Main Meal

Lentil and Kidney Bean Balls with Creamy Cranberry Gravy

Prep: 20 minutes Cook: 25 minutes Serves: 20 Print

Ingredients

·         75ml oil, divided 

·         2 large red onions, peeled and diced 

·         4 garlic cloves, crushed

·         3 tsp coriander, ground 

·         3 tsp paprika 

·         1kg tinned green lentils, drained and washed 

·         1kg tinned red kidney beans, drained and washed 

·         4 tbsp tomato puree 

·         200g Paxo Sage and Onion Stuffing Mix

·         25g Bisto Low Salt Gravy Granules  

 

For the gravy 

·         25ml oil 

·         1 onion, peeled and sliced 

·         100g cranberries, chopped 

·         4 tbsp tomato puree 

·         1l soya milk

·         75g l Bisto Low Salt Gravy Granules

Allergens

Please check the ingredients declaration on the products you use making this recipe.
Cereals containing gluten
Soybeans
Milk
Celery

Suitable for

Vegetarian
Vegan

Method

1.       Pre heat the oven to 200°C, 400° F, gas mark 6.

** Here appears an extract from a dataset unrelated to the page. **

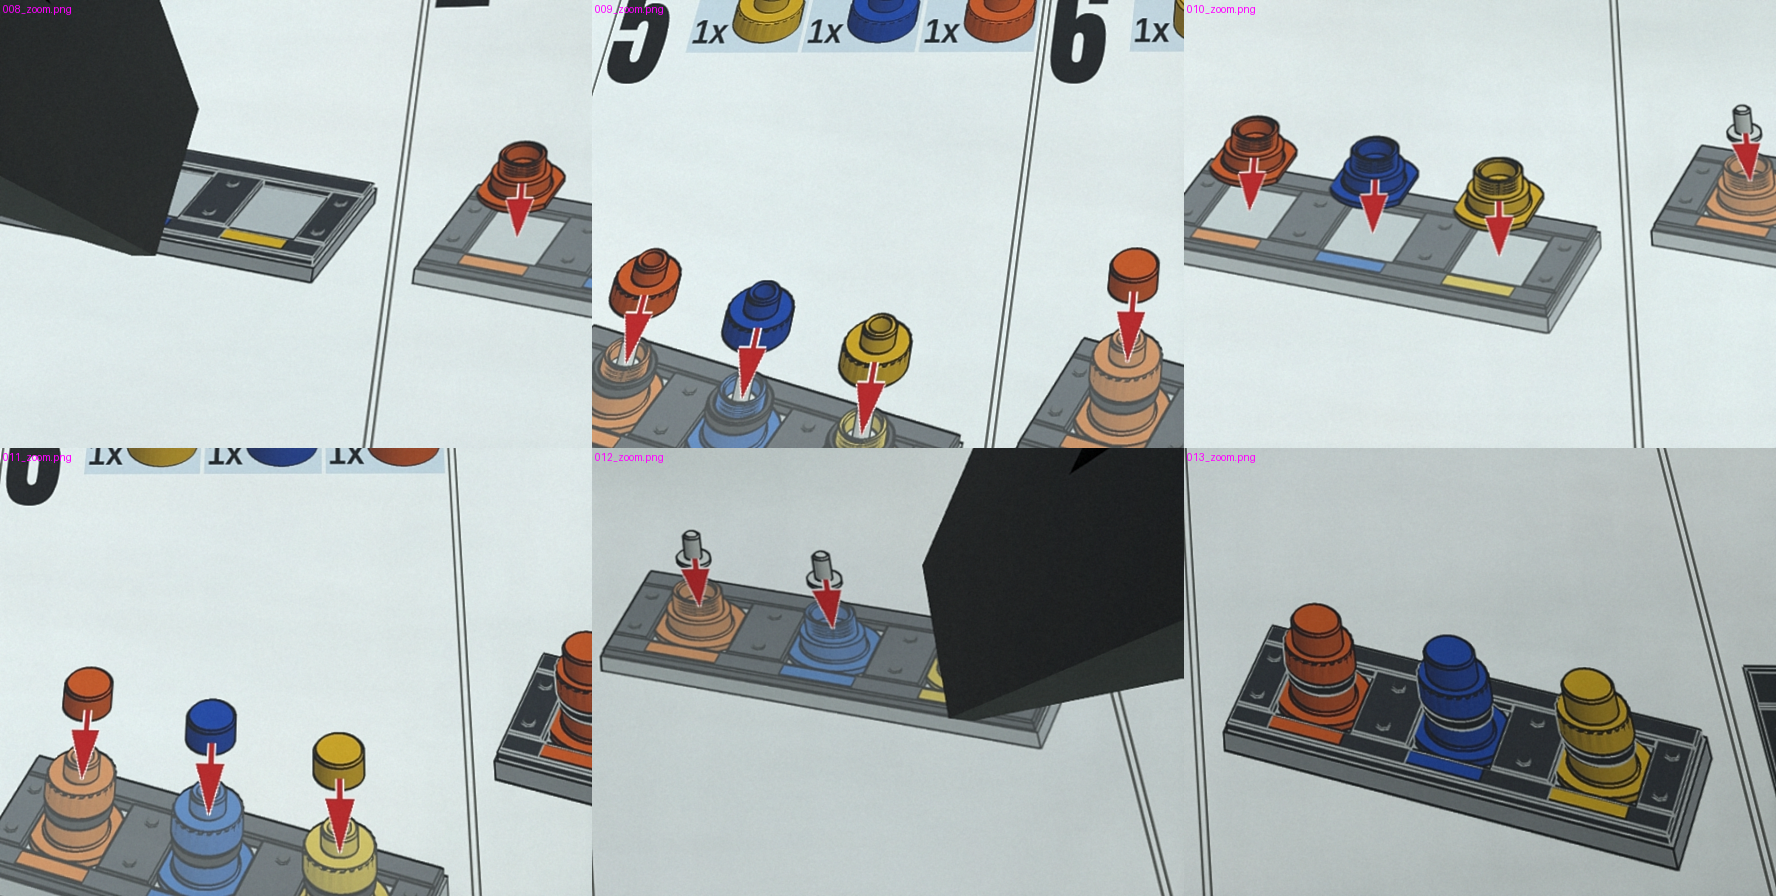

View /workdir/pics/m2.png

2.        Heat 50ml of the oil in a pan and cook the red onions for 5 minutes. Add the garlic, coriander and   
           paprika and cook for a further 1 minute. 

3.        Add the lentil, kidney beans, tomato puree and breadcrumbs and mix together. 

4.        Transfer into a food processor and blend to a paste. 

5.        Remove the mixture from the processor and mould into 40 balls. 

6.        Place on to a roasting tray, drizzle with the remaining oil, and cook for 20 minutes. 

7.        For the sauce, heat the oil in a pan and cook the onions for 5 minutes. 

8.        Add the cranberries and tomato puree and cook for 1 minute. 

9.        Add the soya milk and bring to the boil. Stir in the Bisto Reduced Salt Gravy Granules and simmer for 5
          minutes. 

Hints & Tips: Great with mash, or pasta.